The Court further explained that silent record cases “will face their own practice hurdle. The failure to advise a defendant of any trial rights will make it much harder to demonstrate a plea was properly accepted.” It reiterated that Howard requires that the record “affirmatively show” that the defendant’s waiver was “voluntary and intelligent.” 

Applying the foregoing principles to the present case, the Court ruled that the record is insufficient to determine whether Farwell voluntarily and intelligently waived his legal rights because there’s “no affirmative showing that Farwell understood he was waiving his trial rights by virtue of the stipulation entered on his behalf.” 

The Court appeared to be troubled by the sequence of events leading up to the stipulation: “After the People’s first witness, defense counsel asked to approach the bench for an unreported discussion, apparently without Farwell’s presence,” the Court recounted.  “Thereafter, the court simply read the stipulation into the record and informed the jury of its conclusive evidentiary effect. The court did not discuss the stipulation or its legal effect with Farwell. Nor did counsel confirm on the record that she had done so.”

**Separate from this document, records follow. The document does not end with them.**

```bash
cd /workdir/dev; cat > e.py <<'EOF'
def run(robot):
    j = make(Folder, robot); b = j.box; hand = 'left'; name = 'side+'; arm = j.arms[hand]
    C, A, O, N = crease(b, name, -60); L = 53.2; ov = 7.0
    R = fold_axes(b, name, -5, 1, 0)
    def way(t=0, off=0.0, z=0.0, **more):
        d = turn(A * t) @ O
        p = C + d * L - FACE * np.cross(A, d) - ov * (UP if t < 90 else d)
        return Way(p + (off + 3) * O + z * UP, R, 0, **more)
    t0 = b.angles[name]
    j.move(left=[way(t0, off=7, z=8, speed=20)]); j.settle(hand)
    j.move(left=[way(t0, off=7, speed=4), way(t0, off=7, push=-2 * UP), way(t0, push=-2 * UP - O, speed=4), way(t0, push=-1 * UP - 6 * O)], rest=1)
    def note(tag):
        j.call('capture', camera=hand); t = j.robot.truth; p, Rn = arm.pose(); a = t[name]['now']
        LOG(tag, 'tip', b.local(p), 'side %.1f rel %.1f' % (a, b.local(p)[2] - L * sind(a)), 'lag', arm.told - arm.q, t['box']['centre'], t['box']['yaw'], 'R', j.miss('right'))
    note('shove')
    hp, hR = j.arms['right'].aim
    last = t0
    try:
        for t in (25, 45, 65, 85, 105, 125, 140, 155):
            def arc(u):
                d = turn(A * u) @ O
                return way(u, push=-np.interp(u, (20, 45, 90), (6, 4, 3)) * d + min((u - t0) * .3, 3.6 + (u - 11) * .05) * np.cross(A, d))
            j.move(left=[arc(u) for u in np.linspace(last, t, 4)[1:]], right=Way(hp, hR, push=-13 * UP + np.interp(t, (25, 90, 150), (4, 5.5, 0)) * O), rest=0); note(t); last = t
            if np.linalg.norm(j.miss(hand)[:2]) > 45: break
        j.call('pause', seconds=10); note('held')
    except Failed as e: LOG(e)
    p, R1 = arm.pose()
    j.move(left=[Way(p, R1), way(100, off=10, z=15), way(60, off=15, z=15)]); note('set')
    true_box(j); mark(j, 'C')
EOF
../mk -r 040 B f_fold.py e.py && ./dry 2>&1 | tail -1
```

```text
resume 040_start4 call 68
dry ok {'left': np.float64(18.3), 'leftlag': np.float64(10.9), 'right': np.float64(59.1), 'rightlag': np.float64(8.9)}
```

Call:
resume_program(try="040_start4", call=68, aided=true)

Consequently, since “the record is insufficient to establish that Farwell entered into a constitutionally valid waiver of his trial rights, the stipulation having that effect must be set aside,” the Court concluded.  Accordingly, it reversed the Court of Appeal’s judgment affirming his conviction on count 2 and remanded for further proceedings consistent with this opinion. See: People v. Farwell, 419 P.3d 913 (Cal. 2018).